For all its beauty in the daylight, the rain forest truly comes alive at night.

"The greatest body of predators in this forest are heat-seeking reptiles," said our night-tour guide from Cooper Creek Wilderness Walks, Paul O'Dowd. "That means that anything warm-blooded ... glows in the dark like a burger-bar sign." It's easier to defend themselves if they stay active, so most species are nocturnal.

Mr. O'Dowd, who has lived in the tropics for more than a decade, took care to explain how our group of about 10 Americans, Germans, and Australians could illuminate different animals with our flashlights without disturbing them.

Our first stop as we walked through a clearing was to witness green ants bustling about on a large piece of fruit. "Look very carefully at the air just below the ants," O'Dowd said as he puffed his breath in their direction. The ants released a glistening spray, used to deter predators. "That's pure ascorbic acid, everybody ..., vitamin C." At his invitation, one brave tourist stuck out her tongue to taste the next spray.

O'Dowd's descriptions were briefly interrupted whenever we spotted bandicoots scooting across the ground. (The small marsupials resemble hunched rats with long noses.] But soon we arrived in the denser part of the forest, and our attention again turned to insects.

He showed us a "stick insect," whose eggs have a unique setting for development: Because the eggs resemble seeds preferred by a certain kind of ant, the ants carry them into their colony, where the temperature is perfect for a "high-security incubation chamber." Then, O'Dowd explained, "what emerges from that egg eventually is indistinguishable from an adult ant.... The baby stick insect even releases the same identification pheromones as the adult ant."

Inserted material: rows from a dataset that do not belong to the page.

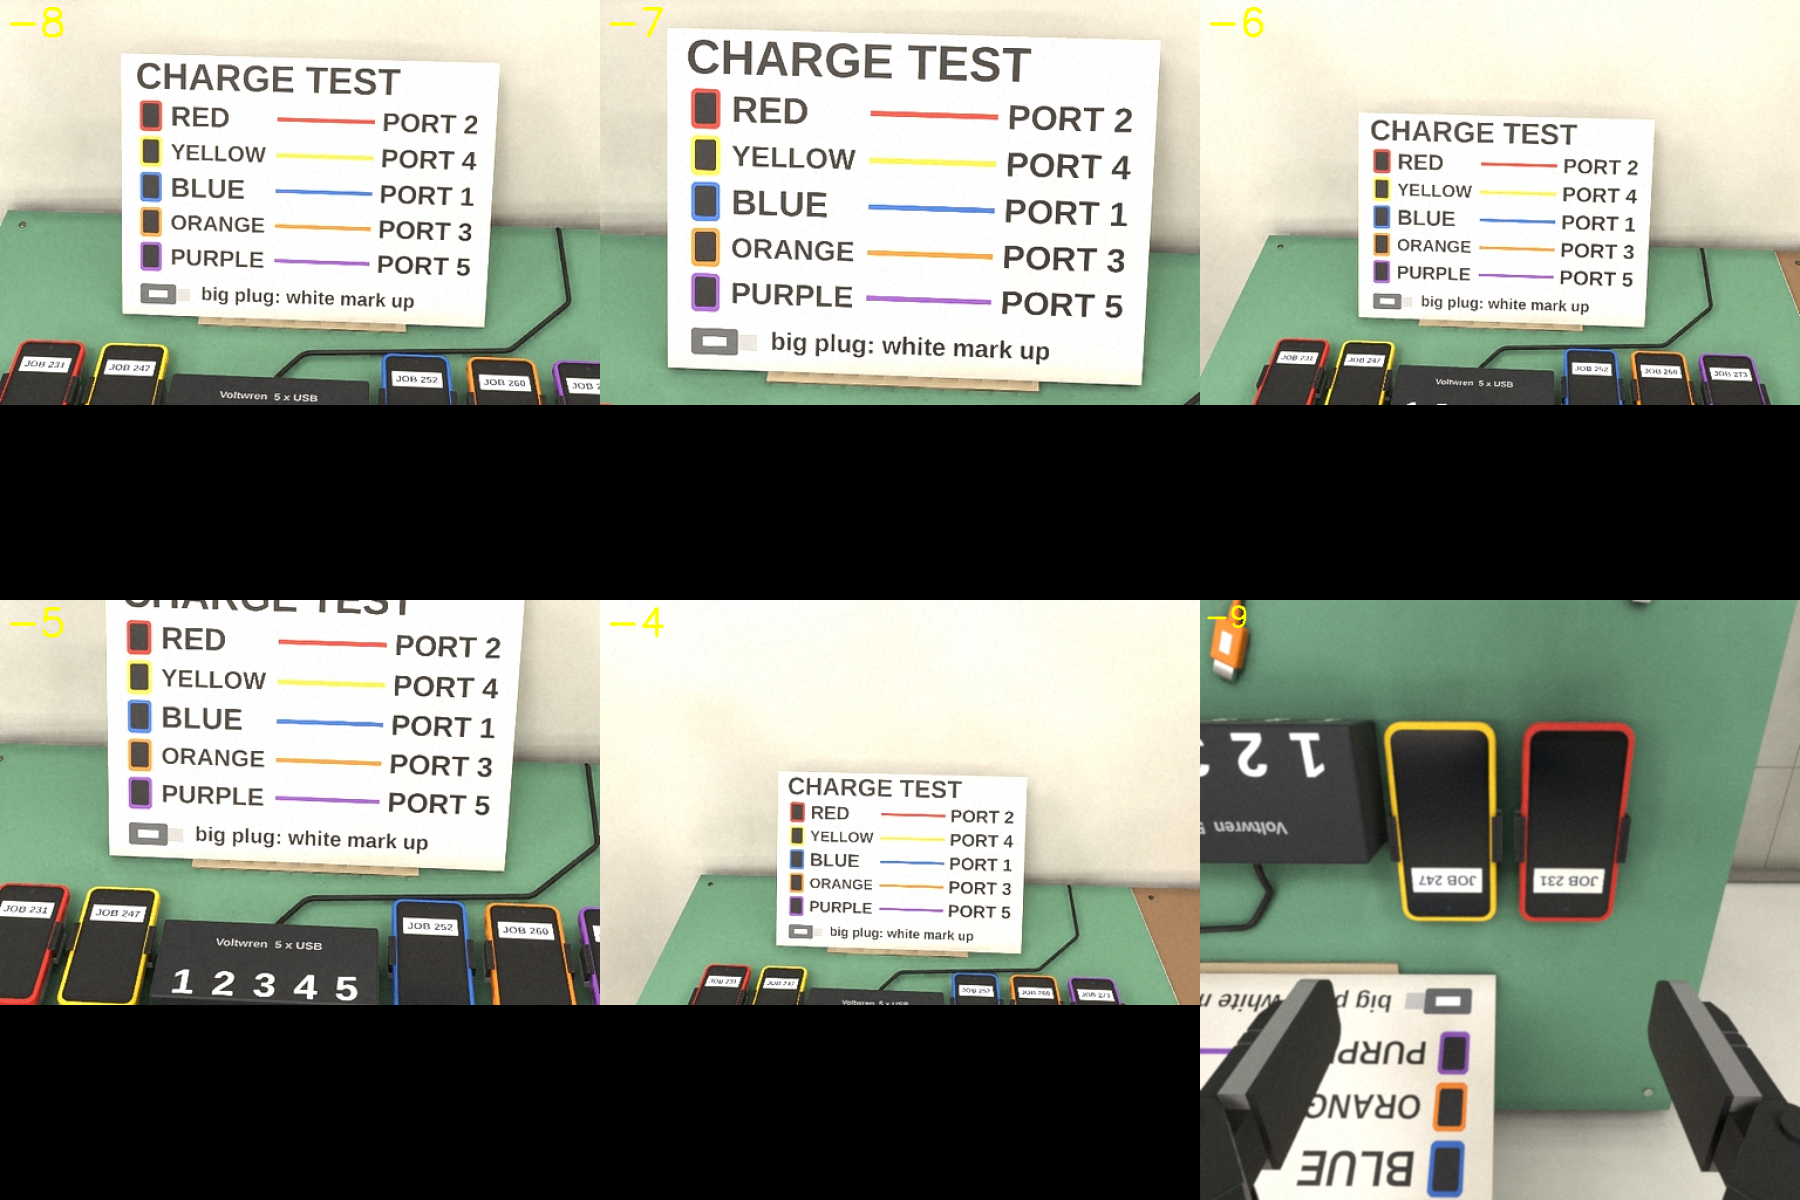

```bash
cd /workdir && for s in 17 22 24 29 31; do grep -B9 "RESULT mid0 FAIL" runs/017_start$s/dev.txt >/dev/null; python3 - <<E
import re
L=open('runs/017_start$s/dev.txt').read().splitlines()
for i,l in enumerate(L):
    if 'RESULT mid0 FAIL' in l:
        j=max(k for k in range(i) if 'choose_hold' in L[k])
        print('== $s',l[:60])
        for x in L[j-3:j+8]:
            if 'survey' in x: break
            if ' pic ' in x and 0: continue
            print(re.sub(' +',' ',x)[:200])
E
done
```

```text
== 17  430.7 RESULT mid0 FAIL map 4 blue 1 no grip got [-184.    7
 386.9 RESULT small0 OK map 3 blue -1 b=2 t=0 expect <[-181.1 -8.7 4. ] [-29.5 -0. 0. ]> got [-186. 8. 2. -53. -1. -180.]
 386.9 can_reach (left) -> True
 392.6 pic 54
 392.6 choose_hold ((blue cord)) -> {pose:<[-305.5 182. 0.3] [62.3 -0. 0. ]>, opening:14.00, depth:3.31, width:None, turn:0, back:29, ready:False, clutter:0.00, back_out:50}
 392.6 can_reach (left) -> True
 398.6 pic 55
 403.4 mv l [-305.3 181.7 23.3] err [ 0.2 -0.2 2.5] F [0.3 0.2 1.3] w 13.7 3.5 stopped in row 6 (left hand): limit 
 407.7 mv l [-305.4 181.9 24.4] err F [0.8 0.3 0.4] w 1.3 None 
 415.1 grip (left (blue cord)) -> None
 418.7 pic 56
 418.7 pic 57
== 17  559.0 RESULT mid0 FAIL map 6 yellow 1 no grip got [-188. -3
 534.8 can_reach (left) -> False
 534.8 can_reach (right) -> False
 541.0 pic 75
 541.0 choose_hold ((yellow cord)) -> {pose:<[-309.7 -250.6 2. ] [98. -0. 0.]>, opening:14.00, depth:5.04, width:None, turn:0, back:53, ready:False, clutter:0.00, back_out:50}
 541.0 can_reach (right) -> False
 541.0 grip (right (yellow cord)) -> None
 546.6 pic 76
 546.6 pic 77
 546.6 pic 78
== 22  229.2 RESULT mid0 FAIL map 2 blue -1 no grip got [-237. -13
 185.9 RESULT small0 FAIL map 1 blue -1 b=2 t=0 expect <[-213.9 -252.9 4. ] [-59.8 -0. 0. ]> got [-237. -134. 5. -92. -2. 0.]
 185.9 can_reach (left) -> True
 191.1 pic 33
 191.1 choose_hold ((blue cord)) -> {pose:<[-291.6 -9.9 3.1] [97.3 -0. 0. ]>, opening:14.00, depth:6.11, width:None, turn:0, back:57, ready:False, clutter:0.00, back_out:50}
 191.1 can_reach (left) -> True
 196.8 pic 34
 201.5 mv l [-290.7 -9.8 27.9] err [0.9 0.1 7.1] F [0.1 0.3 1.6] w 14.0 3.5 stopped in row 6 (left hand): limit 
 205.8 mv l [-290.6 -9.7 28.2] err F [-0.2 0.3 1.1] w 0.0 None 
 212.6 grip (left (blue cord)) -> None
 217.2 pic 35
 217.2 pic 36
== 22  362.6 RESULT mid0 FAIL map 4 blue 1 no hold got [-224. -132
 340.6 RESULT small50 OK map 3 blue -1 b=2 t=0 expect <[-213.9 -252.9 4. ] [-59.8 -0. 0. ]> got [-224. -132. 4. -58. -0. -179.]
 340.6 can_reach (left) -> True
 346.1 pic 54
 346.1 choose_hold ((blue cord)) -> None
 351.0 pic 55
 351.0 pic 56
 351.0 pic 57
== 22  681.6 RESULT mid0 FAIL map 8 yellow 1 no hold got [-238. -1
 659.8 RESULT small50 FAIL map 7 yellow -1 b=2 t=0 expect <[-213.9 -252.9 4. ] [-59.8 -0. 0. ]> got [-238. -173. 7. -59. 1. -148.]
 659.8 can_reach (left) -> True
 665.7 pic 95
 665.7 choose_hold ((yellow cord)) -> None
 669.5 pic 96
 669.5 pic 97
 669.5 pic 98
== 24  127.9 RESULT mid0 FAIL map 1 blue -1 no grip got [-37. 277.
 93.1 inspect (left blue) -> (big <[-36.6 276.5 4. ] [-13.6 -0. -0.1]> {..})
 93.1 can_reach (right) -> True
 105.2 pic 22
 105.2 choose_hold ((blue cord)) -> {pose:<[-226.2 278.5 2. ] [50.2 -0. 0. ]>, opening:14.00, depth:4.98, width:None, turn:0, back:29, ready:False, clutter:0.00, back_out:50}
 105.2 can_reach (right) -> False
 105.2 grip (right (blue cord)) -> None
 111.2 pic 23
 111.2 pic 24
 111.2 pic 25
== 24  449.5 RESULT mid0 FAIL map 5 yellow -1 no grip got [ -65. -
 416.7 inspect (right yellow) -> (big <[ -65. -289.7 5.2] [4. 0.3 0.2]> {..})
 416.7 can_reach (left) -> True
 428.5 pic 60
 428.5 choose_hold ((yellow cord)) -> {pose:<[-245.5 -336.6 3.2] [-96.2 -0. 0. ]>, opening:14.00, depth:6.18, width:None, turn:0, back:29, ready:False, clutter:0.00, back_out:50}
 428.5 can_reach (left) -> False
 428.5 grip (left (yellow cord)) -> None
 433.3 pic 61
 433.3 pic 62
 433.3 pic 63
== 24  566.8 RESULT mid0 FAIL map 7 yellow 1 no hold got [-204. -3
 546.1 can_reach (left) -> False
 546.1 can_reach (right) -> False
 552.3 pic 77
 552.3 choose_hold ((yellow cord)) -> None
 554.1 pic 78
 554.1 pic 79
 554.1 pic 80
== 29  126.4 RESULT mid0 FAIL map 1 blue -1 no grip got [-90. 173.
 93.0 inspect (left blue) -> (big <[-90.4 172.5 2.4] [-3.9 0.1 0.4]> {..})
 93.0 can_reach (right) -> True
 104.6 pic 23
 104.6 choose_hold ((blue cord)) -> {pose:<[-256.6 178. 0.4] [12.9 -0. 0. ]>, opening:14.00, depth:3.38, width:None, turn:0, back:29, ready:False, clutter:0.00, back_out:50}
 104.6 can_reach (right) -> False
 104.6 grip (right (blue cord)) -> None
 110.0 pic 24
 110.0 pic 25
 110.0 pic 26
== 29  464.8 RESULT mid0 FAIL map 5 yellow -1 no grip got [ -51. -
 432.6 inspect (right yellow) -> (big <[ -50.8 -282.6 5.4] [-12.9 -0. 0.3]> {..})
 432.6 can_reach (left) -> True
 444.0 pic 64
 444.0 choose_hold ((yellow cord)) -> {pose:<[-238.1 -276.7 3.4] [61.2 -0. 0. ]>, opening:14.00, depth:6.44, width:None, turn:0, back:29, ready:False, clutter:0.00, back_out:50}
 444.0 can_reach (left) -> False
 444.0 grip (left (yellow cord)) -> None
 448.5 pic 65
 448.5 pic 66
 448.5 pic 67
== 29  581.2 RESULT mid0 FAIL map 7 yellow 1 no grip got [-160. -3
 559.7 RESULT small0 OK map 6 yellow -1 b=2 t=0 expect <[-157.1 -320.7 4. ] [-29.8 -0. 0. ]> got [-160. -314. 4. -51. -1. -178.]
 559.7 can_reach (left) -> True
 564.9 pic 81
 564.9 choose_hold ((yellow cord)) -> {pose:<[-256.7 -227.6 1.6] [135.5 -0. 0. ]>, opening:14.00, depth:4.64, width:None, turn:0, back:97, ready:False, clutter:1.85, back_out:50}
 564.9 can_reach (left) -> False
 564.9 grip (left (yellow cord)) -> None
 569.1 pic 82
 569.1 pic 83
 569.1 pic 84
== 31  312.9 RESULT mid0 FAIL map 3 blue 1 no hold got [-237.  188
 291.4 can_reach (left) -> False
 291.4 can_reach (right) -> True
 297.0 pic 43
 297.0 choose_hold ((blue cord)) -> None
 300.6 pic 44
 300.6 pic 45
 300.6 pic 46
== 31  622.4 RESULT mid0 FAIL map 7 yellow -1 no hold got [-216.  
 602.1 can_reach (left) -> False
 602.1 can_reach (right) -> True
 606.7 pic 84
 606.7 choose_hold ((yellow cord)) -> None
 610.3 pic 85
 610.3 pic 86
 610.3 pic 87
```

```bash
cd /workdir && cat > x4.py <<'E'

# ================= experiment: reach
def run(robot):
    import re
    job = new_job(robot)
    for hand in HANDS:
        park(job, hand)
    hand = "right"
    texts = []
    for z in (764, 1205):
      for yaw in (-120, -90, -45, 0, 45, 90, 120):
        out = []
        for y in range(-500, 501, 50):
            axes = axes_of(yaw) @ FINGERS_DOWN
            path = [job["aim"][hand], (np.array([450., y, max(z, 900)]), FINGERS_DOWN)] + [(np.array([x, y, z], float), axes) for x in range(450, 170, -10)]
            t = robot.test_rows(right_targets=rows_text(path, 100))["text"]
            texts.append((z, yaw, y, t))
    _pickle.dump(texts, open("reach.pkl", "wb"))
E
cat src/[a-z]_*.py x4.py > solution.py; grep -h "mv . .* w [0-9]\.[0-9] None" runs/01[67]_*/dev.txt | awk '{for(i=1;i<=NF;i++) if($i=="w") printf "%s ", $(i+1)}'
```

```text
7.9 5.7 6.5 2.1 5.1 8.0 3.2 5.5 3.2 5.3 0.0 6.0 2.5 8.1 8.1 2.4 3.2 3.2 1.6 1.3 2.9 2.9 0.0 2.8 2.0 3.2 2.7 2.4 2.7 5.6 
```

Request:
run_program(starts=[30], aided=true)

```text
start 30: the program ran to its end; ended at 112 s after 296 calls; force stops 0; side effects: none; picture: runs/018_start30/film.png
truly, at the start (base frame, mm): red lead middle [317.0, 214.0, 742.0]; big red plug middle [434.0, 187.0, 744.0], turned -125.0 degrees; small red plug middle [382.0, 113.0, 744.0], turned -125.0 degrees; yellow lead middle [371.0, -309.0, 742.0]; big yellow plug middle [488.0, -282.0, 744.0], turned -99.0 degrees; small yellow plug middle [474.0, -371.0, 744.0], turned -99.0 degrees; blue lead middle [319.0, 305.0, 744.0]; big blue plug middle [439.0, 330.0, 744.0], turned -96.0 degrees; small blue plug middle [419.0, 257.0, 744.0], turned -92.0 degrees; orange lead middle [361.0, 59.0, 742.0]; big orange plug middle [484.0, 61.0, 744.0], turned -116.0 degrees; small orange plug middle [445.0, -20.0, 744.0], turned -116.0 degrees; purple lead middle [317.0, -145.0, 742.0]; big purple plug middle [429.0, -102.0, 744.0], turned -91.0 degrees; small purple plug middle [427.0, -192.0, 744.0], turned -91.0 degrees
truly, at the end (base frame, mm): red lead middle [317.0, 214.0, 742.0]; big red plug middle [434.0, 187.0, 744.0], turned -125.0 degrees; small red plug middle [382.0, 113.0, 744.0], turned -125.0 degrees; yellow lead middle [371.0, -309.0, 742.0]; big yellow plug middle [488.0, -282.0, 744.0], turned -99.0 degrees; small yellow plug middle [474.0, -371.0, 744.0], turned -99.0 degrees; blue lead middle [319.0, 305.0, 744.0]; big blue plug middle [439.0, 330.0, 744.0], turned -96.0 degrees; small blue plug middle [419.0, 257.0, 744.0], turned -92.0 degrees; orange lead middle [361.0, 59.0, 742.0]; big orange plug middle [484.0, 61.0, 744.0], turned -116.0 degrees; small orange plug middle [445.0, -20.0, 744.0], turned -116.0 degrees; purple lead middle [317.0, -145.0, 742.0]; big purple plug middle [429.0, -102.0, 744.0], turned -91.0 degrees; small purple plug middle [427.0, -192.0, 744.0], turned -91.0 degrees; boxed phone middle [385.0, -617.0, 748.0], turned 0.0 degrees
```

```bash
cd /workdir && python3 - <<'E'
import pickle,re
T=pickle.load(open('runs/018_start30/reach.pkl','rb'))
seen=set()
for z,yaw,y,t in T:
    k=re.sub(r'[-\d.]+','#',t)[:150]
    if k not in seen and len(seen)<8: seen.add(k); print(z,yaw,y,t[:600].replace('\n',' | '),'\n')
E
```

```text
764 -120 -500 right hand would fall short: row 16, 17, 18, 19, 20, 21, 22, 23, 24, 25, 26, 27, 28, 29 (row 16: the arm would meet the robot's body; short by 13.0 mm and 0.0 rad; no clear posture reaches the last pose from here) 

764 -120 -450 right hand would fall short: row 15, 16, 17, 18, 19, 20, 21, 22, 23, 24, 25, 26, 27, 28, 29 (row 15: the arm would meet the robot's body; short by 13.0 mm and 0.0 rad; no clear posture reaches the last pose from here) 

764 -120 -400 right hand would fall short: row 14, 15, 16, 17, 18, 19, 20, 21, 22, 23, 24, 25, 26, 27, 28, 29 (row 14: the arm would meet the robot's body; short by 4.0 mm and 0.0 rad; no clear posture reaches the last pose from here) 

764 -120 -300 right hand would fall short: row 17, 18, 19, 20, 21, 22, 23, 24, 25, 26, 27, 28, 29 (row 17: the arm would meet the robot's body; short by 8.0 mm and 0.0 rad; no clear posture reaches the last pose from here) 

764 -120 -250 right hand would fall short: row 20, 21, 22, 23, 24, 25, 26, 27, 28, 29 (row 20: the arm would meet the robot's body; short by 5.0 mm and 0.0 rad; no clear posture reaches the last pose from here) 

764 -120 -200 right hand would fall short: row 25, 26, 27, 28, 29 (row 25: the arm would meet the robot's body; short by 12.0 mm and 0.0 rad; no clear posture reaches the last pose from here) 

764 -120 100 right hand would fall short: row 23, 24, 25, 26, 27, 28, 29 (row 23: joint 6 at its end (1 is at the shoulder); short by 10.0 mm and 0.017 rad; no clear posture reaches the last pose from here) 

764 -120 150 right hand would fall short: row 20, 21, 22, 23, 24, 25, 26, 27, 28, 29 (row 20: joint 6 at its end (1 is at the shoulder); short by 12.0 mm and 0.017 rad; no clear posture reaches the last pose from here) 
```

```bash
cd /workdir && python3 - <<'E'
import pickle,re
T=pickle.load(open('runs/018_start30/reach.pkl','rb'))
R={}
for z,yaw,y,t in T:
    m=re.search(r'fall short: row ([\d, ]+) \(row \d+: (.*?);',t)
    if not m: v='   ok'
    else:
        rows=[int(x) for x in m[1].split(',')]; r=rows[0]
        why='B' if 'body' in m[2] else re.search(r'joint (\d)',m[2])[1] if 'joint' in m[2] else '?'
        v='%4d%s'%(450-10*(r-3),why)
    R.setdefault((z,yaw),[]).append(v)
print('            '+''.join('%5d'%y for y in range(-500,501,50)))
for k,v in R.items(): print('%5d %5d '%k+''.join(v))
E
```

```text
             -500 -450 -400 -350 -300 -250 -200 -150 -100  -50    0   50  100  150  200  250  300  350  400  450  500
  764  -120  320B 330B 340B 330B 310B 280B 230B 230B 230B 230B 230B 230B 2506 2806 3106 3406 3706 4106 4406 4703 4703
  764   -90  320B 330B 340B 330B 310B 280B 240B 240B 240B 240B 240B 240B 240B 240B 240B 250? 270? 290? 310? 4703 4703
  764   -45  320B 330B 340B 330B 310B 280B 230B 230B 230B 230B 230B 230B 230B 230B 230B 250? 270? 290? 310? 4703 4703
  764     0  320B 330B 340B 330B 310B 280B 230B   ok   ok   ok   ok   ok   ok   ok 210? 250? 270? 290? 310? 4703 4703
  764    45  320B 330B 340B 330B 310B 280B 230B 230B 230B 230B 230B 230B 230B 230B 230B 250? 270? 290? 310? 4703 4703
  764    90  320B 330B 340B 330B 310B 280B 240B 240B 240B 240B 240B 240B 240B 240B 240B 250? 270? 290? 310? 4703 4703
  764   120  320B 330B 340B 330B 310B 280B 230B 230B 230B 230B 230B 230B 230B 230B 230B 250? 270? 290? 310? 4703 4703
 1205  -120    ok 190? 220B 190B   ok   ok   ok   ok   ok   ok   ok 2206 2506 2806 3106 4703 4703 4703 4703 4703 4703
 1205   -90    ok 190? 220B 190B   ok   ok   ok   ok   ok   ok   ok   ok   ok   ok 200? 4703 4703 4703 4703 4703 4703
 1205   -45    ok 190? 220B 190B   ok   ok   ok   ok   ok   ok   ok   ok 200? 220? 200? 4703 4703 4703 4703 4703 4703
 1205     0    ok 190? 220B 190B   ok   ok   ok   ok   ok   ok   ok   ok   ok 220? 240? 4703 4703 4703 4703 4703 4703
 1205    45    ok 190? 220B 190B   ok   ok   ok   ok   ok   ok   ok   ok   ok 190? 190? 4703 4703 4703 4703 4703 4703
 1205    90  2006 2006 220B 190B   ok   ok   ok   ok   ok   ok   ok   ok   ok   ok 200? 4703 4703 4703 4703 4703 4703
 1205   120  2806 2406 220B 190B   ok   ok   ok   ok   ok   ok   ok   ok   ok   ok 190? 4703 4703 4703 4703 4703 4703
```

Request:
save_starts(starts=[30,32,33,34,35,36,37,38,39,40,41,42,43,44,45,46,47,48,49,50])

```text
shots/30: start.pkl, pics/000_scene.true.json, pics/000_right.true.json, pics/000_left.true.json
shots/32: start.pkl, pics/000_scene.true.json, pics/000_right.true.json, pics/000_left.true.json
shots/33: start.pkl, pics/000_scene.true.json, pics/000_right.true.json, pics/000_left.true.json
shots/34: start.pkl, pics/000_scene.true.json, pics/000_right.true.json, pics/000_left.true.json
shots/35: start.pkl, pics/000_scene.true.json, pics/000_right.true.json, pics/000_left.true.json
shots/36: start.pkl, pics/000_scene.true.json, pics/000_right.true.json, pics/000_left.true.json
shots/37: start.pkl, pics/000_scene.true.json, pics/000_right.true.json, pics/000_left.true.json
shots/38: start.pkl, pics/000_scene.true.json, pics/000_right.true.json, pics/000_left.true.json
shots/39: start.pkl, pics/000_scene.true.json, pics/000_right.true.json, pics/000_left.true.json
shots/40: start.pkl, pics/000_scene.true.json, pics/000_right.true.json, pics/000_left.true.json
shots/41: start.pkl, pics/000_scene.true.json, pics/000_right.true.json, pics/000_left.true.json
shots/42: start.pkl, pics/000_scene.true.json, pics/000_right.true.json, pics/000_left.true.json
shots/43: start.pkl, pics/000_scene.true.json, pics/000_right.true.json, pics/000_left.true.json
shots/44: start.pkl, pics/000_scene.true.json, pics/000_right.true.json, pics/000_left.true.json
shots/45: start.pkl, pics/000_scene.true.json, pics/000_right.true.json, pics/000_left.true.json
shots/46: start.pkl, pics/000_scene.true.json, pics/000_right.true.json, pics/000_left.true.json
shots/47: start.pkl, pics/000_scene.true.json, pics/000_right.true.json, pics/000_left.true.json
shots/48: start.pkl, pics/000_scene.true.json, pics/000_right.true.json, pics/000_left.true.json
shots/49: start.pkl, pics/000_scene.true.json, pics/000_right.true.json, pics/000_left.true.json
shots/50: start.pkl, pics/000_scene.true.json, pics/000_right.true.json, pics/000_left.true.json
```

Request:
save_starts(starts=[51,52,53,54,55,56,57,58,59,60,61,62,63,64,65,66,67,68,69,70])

Later, it climbs up the tree, sheds its skin, and finally starts to look like a stick insect. "Pretty amazing life cycle, isn't it?" he said, with the same enthusiasm he must have exhibited as a child when he spent his free time "turning over rocks."

I was in front on our next stretch of walking, and something whizzed by my head. Puzzled, I asked if there were big moths in the forest. O'Dowd replied casually that the UFO had been a horseshoe bat. Knowing I wasn't in any danger didn't stop me from yelping and jumping to the middle of the line when I had another close encounter with flapping wings.

We had seen a tree frog, but not many other animals, when all of a sudden, O'Dowd was hushing us and backing away from a tree where a bird was perched, asleep. He didn't know that as he spoke, half of us were watching another bird, directly above his head. And then, exactly what he was trying to avoid with the first bird happened to the second: It woke up, and began flying blindly. He pointed his light up into the trees to help the bird see, and a moment later was relieved to see it land safely. "That is what I call prime bird real estate.... They select perches that come equipped with alarm systems ... a little tiny stick that pokes out into the middle of nowhere. If anything tried to move along that perch, it would shake it and wake the bird."

One of the world's oldest forests, the Daintree has been around for about 120 million years. And it is so rich in species that longtime residents like O'Dowd continue to make new discoveries. On this particular night, a tourist pointed out a luminescent creature, and O'Dowd reacted with awe.

"This is the biggest glowworm that I've ever seen, ever," he said, holding it gently. He asked us all to turn off our lights.

My hand was invisible half an inch from my face. But as our eyes adjusted, we could see the soft glow of the baby firefly (that's what a glowworm is, he explained). And all around us, we could see fungi dotting the ground like tiny, pale-green embers.

It was the looking-down version of the brilliant star view I had had the night before, standing in a field as far away from light pollution as I have ever been.